Label $16$ cells in the board by usual coordinate $(x,y)$ where $x,y\in \{ 1,2,3,4\}$. We denote number $\omega^{i+j}$ to the cell $(i,j)$ where $\omega =e^{\frac{i\pi }{3}}$. Initially, the sum of number on the board is equal to $k_1\omega +k_2\omega^2 +k_3$ where $(k_1,k_2,k_3)\in \{ (5,5,5),(4,6,5),(5,6,4)\}$. Note that, in each move, the sum of numbers on the board changes from $a_1\omega +a_2\omega^2 +a_3$ to $a_1'\omega +a_2'\omega_2+a_3'$ where $(a_1',a_2',a_3')\in \{ (a_1+1,a_2-1,a_3-1),(a_1-1,a_2+1,a_3-1),(a_1-1,a_2-1,a_3+1)\}$. This mean the parity of $|a_1-a_2|,|a_2-a_3|$ always be the same. If $(k_1,k_2,k_3)$, we get that the sum of number of the board can't be $\omega$ or $\omega^2$ or $1$ (since $|5-5|=0$). So, the blank cell can't have coordinate $(i,j)$ where $i+j\equiv 2\pmod{3}$. This leaves all $8$ border non-corner cells and other $2$ cells at the center. By symmetry, we can also eliminates two cells at the center, so we've $8$ border non-corner possible blank cells. The rest is to show that this is possible, which is fun and not hard.

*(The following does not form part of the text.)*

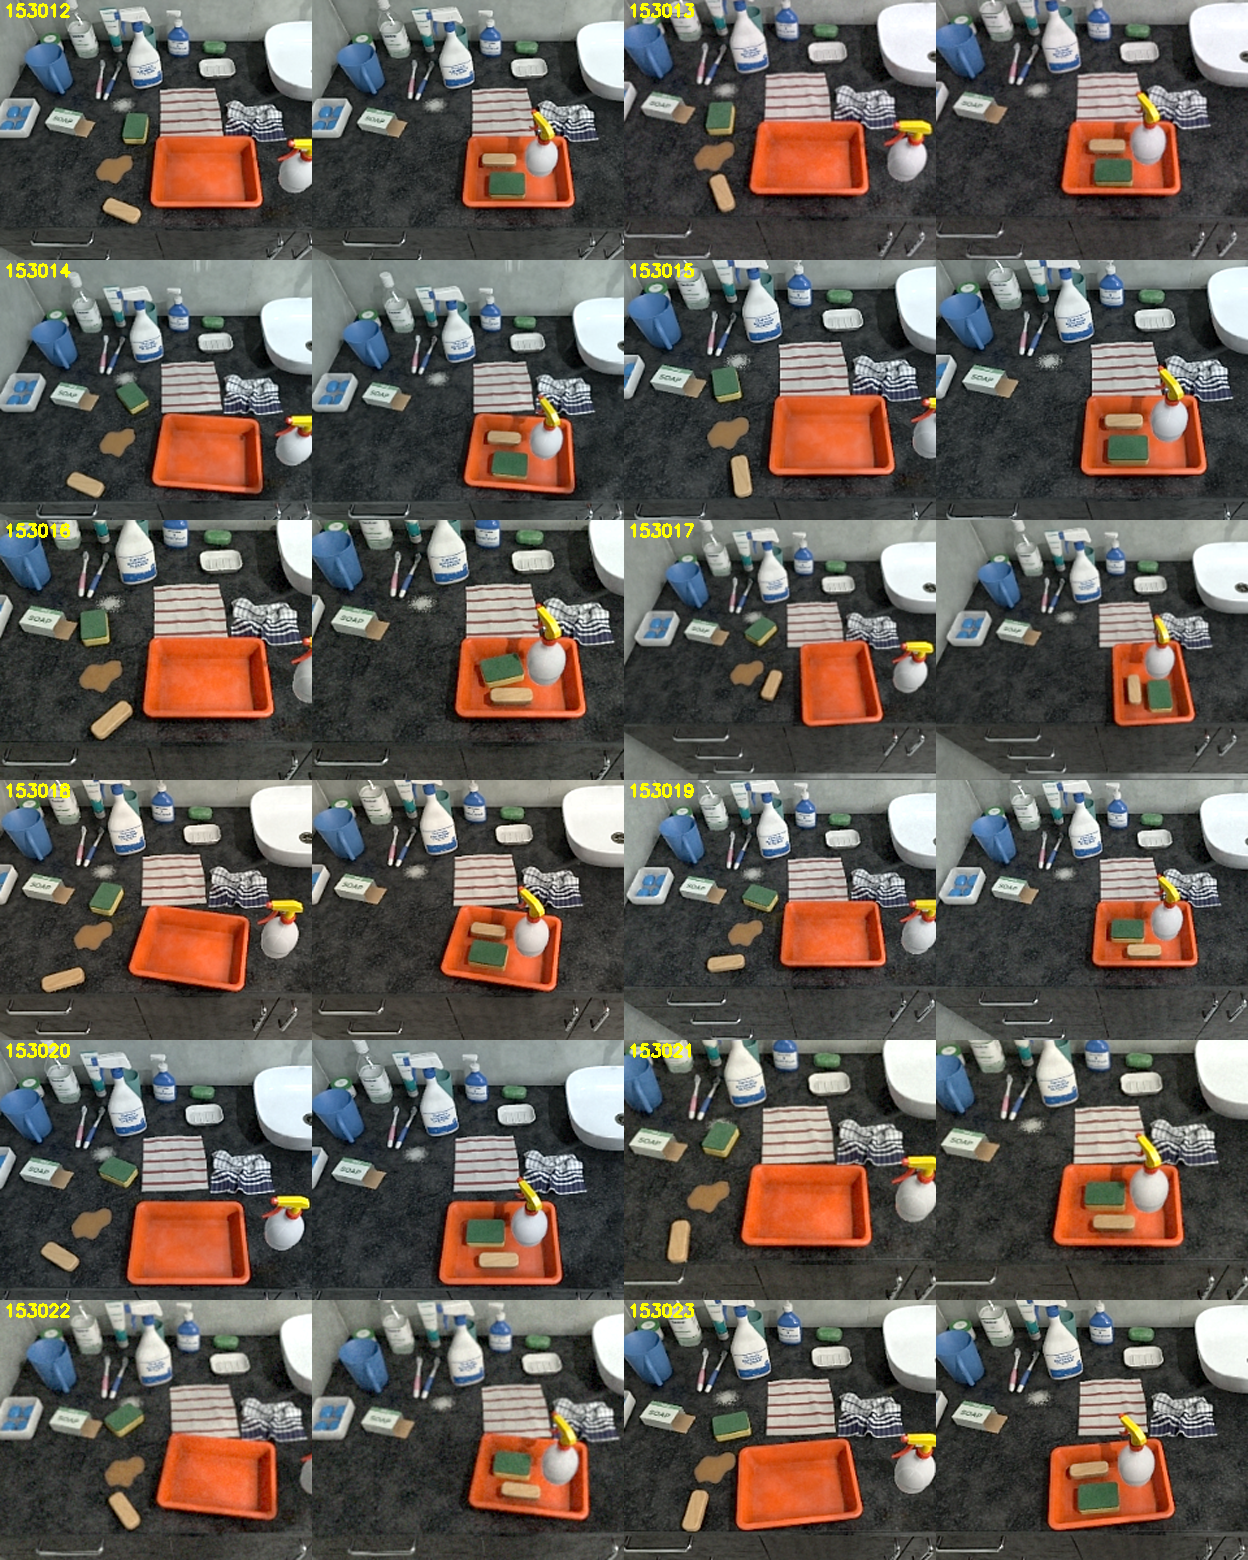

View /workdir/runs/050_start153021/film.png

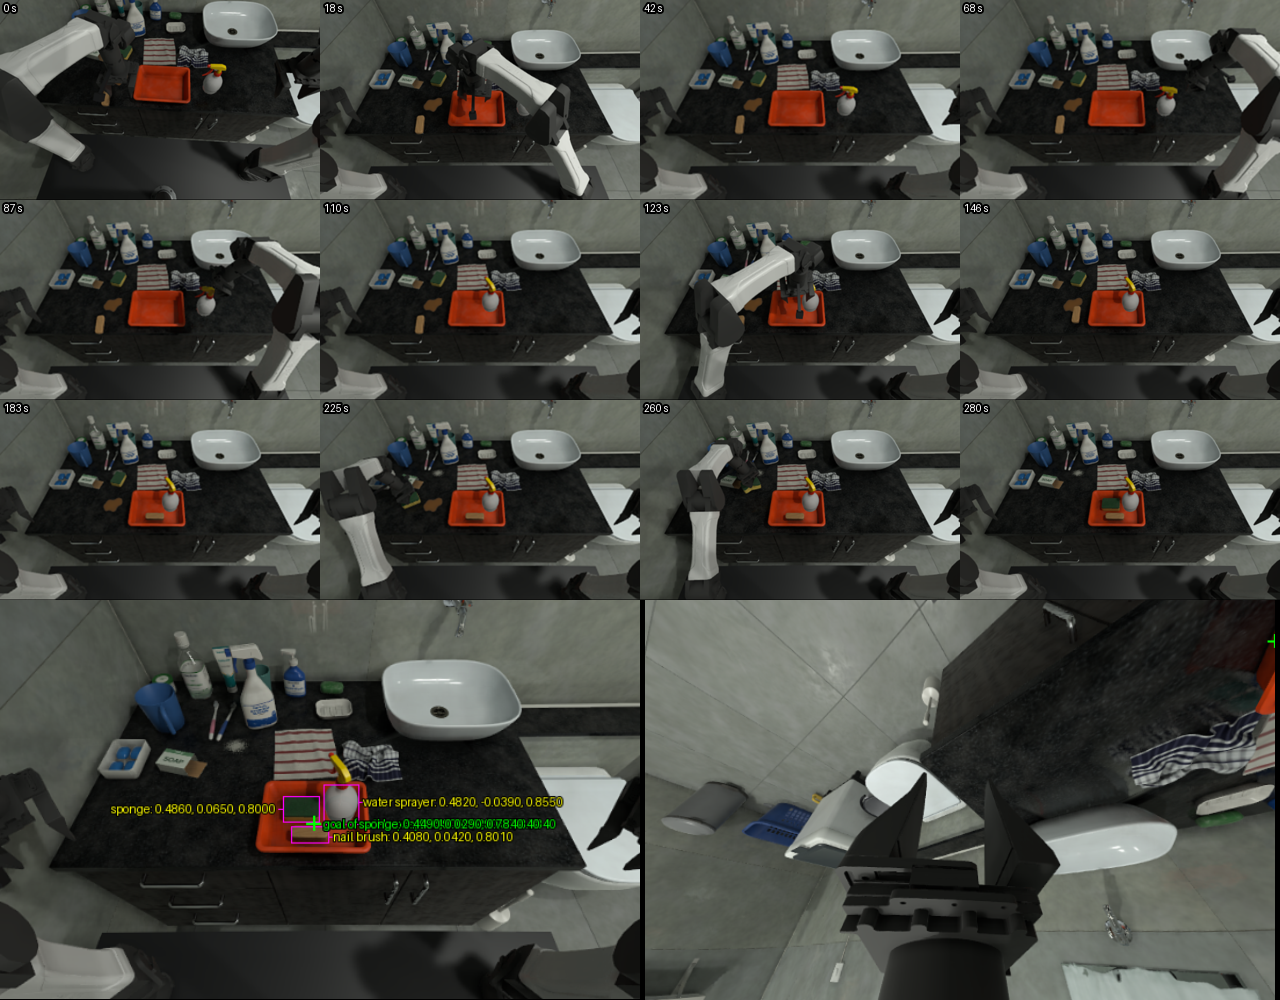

I would recommend using variables other than $i,j$ to indicate indices where you also use $i=\sqrt{-1}$ later.

Dark lord, what's your motivation to consider such invariant ? It looks really weird to me.

As usual, let's colour the board. As you can notice, each move moves the quantity of stones on 3 cases on the same line (column or row). Then, we're lead to colour in 3 colours our board. Say we colour in Red, Blue, White, in this order, where the top left corner is red. We label cells with usual coordinates (x,y) with x and y two integers beetween 1 and 4. Let r, b and w the number of stones on respectively red, blue and withe cases. Note that at each move, the parity of each quantity change. As we want to end up with only one stone, two quantities must be at the same parity and the last one at a different parity in the initial state. Moreover, with our way of colourig, we have exactly in total 6 red cases, 5 blue cases and 5 white cases. If we initially remove a stone from a red case, all the numbers r, b and w we'll be at the same parity (r=b=w=5). So we have to remove the initial stone from a blue case or a white case. By symmetry, we note that we just have to study the cases (1,4), (2,4) and (2,3). But (1,4) and (2,3) are red, so we can't remove the stone one these cases. It remains the (2,4). Playing around a bit, you see you can finish the game with only this stone removed. So same answer as Dark Lord : the initial stone was removed from a case on an edge but not on a corner.